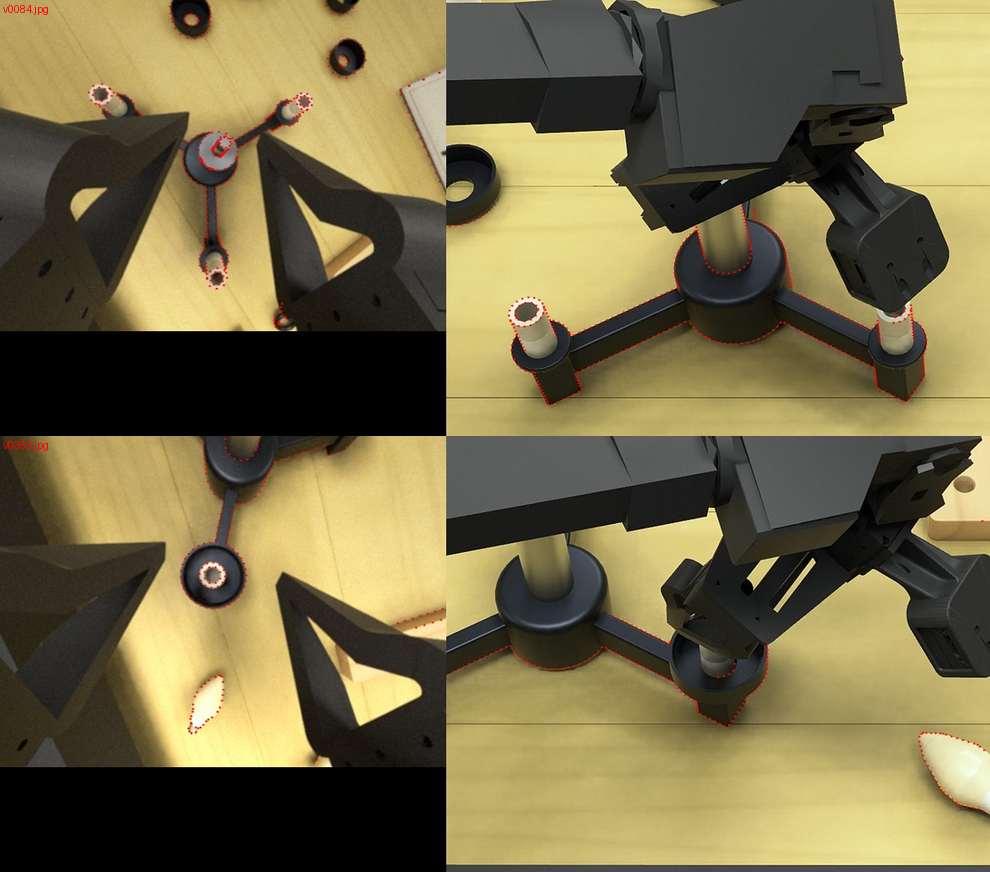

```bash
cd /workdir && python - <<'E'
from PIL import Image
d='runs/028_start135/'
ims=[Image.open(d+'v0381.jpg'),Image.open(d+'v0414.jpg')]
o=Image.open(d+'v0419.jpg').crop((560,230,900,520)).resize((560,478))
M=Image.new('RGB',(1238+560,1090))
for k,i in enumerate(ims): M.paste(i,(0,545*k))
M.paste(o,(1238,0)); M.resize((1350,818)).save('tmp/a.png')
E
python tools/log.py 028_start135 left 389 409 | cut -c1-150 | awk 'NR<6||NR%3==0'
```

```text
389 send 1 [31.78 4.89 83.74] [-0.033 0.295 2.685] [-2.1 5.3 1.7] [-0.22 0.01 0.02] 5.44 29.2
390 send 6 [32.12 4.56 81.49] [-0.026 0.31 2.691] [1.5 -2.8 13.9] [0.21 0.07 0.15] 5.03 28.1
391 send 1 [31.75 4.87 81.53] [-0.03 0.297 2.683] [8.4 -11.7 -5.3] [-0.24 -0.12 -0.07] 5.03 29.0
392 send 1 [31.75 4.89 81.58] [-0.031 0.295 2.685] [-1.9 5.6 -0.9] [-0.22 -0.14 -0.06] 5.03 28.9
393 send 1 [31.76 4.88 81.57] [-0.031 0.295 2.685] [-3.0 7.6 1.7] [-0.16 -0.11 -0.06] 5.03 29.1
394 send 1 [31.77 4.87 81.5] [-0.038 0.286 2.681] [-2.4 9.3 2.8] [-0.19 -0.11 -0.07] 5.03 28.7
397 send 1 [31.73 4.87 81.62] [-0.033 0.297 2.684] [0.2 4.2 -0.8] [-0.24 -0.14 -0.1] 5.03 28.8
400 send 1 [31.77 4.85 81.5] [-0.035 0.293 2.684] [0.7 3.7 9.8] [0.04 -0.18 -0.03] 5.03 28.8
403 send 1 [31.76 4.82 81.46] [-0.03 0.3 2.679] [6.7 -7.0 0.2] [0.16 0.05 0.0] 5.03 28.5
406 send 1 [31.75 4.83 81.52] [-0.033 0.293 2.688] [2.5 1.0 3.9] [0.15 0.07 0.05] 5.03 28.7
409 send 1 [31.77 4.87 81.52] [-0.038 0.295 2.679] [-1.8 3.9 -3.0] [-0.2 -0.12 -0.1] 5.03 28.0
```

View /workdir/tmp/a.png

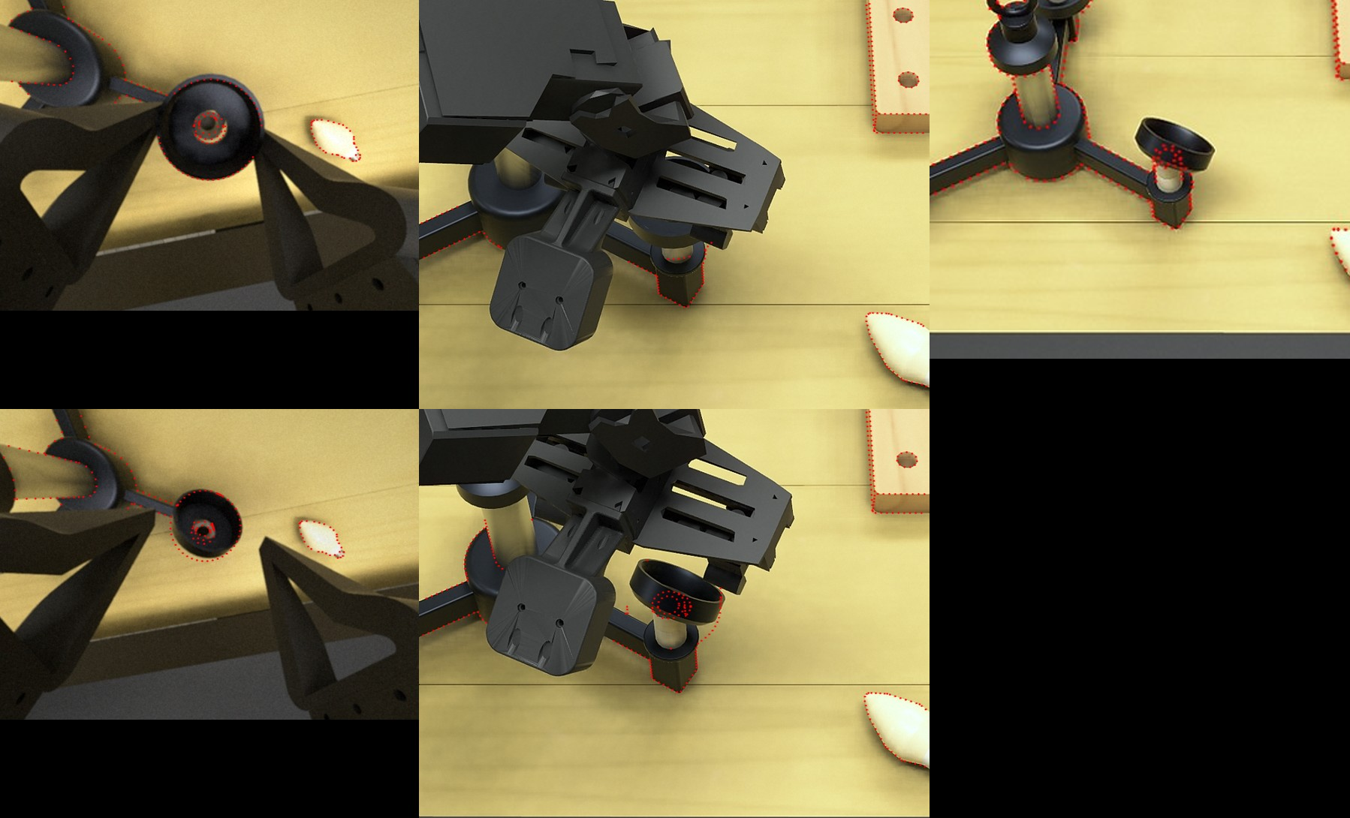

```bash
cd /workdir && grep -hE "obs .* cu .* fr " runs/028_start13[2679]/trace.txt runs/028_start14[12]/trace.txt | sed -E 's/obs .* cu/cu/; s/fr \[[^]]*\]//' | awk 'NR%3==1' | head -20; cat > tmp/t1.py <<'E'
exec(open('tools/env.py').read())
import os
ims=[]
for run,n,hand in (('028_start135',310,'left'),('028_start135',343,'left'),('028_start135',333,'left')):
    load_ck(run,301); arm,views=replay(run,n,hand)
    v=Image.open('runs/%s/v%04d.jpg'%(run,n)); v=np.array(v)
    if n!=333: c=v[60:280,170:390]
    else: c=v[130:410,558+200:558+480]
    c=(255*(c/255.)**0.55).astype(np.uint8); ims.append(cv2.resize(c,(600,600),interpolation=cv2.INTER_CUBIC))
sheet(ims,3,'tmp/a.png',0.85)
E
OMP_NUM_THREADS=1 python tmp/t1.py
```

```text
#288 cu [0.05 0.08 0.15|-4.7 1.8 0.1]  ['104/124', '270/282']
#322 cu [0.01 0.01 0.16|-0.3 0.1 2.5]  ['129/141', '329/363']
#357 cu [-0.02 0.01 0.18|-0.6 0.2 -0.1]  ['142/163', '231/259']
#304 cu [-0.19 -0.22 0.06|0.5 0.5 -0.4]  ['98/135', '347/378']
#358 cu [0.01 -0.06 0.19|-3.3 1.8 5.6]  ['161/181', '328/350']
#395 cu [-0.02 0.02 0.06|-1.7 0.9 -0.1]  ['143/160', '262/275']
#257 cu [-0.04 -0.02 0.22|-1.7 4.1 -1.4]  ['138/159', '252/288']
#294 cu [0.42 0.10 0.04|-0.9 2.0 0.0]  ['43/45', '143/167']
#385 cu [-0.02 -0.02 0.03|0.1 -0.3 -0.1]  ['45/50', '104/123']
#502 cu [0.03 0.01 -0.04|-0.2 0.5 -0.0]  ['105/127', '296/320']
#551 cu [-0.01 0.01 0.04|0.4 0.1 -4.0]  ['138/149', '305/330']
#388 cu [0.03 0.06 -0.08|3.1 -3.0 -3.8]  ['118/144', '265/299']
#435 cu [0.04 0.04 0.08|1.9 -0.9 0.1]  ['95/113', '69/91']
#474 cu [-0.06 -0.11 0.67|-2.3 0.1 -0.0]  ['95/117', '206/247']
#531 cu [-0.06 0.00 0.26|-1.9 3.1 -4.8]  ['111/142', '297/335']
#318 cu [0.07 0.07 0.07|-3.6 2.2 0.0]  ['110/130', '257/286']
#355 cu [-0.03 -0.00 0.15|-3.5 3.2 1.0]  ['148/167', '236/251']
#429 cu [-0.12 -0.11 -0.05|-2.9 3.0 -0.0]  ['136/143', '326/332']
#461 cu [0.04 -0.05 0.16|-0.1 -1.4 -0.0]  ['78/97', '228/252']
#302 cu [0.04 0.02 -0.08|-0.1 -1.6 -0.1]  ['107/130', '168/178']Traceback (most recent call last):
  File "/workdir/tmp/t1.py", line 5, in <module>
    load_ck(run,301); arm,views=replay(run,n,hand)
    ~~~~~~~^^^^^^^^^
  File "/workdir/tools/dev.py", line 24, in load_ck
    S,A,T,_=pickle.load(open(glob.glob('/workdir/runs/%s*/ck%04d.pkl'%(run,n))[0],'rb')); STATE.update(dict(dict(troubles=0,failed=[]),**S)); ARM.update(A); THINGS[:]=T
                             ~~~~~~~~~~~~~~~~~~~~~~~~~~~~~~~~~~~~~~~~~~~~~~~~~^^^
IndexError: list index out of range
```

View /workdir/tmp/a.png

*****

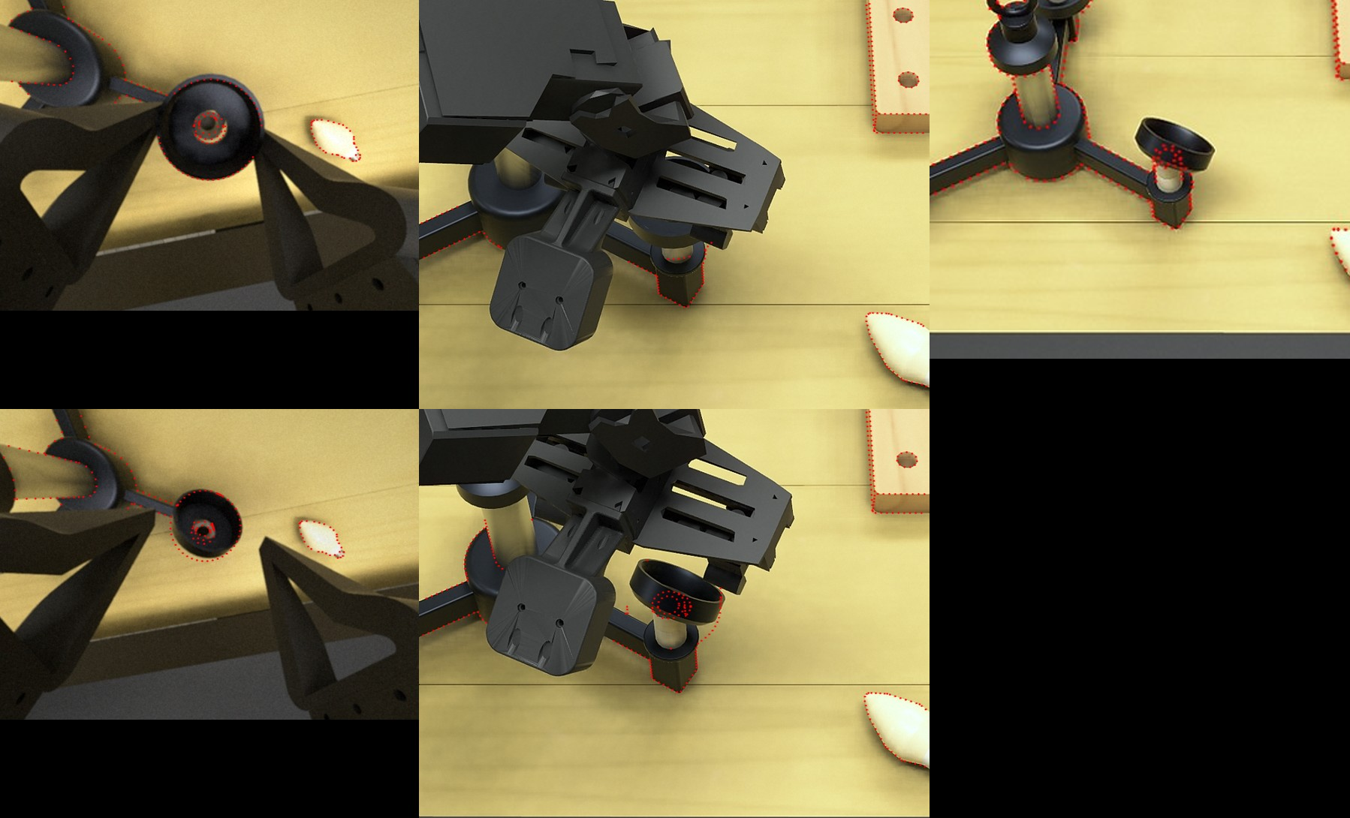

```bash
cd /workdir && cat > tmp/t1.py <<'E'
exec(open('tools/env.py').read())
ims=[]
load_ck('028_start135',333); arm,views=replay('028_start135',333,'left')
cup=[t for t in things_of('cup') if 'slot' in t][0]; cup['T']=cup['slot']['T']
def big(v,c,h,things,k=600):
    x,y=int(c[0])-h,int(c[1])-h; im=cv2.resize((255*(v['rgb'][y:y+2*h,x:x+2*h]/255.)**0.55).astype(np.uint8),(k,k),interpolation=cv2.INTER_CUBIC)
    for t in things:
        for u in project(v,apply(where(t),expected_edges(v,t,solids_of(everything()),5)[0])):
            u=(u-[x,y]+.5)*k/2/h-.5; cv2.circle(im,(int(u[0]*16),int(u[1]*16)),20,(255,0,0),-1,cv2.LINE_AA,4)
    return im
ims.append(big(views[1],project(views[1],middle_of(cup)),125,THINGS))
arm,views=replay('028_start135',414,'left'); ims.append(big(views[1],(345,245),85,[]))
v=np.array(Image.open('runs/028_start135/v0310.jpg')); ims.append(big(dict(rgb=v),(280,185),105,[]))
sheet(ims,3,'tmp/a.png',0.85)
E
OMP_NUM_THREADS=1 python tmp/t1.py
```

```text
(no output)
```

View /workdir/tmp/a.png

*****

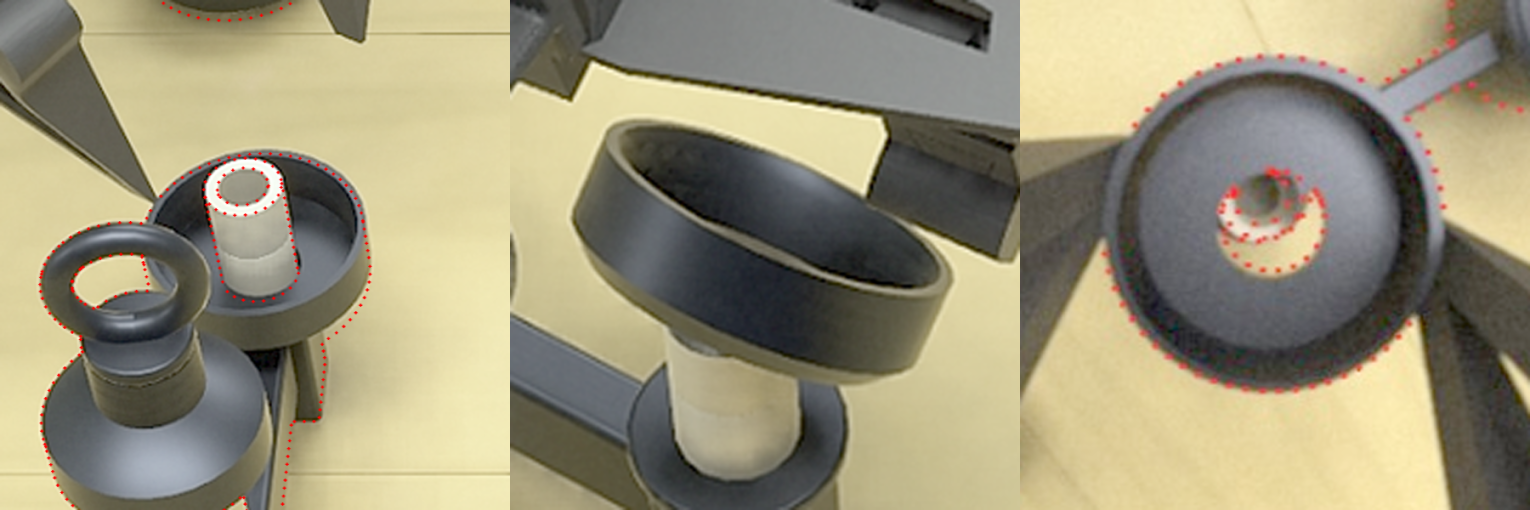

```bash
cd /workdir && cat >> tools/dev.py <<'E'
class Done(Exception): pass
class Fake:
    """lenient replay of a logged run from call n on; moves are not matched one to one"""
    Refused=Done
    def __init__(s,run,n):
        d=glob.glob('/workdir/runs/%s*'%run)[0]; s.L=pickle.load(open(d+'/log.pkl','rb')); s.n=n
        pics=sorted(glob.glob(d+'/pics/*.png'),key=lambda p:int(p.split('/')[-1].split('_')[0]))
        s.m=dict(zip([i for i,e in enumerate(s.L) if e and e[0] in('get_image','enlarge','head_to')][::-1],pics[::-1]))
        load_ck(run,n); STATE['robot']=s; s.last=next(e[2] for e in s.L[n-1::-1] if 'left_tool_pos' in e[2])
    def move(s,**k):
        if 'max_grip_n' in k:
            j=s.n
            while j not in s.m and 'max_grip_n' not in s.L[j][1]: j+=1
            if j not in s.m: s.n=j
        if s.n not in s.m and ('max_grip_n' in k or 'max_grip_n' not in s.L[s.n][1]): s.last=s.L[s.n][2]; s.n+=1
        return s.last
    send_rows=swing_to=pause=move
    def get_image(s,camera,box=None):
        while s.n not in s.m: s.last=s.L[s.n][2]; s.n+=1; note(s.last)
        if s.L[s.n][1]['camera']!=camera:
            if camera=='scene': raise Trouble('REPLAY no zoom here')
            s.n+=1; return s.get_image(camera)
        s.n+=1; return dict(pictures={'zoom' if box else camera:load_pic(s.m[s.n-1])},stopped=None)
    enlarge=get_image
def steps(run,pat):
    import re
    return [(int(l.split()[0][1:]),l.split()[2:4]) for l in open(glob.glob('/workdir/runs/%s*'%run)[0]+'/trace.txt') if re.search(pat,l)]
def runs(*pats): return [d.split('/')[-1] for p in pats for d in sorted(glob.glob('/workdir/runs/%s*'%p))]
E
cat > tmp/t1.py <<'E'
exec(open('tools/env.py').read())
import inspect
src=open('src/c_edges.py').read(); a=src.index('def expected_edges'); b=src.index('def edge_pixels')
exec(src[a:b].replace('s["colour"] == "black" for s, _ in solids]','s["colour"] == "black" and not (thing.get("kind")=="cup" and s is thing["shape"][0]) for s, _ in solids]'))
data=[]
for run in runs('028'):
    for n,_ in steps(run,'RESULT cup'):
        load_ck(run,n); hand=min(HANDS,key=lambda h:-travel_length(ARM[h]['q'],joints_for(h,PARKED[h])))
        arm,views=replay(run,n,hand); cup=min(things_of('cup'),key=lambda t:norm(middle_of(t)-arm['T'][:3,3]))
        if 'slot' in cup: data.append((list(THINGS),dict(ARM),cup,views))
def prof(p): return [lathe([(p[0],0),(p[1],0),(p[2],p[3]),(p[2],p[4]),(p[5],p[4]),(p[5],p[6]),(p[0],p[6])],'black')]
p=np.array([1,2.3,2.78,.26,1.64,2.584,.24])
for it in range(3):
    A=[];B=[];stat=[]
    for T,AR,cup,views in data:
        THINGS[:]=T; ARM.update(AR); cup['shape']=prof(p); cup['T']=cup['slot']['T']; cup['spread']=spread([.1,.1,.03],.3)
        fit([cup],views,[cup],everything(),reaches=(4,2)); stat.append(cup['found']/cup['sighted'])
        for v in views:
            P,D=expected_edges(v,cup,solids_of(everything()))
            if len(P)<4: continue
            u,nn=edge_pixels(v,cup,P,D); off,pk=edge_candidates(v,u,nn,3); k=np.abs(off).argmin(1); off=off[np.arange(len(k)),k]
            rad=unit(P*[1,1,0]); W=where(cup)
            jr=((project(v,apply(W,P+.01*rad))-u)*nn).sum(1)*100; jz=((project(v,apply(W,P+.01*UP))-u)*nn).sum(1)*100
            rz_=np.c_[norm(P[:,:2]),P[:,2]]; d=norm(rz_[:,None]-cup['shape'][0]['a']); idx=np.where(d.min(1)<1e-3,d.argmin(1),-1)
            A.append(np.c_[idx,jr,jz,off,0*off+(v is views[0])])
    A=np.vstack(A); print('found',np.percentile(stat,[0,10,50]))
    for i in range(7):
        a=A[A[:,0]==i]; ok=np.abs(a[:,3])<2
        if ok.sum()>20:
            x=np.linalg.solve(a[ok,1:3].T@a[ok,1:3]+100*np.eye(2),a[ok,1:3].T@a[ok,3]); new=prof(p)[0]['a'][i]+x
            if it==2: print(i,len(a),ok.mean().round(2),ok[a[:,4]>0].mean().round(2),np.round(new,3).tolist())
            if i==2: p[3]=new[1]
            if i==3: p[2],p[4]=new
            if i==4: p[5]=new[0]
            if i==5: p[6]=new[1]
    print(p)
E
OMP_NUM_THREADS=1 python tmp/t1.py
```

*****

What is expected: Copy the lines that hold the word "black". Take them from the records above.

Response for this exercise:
exec(src[a:b].replace('s["colour"] == "black" for s, _ in solids]','s["colour"] == "black" and not (thing.get("kind")=="cup" and s is thing["shape"][0]) for s, _ in solids]'))
def prof(p): return [lathe([(p[0],0),(p[1],0),(p[2],p[3]),(p[2],p[4]),(p[5],p[4]),(p[5],p[6]),(p[0],p[6])],'black')]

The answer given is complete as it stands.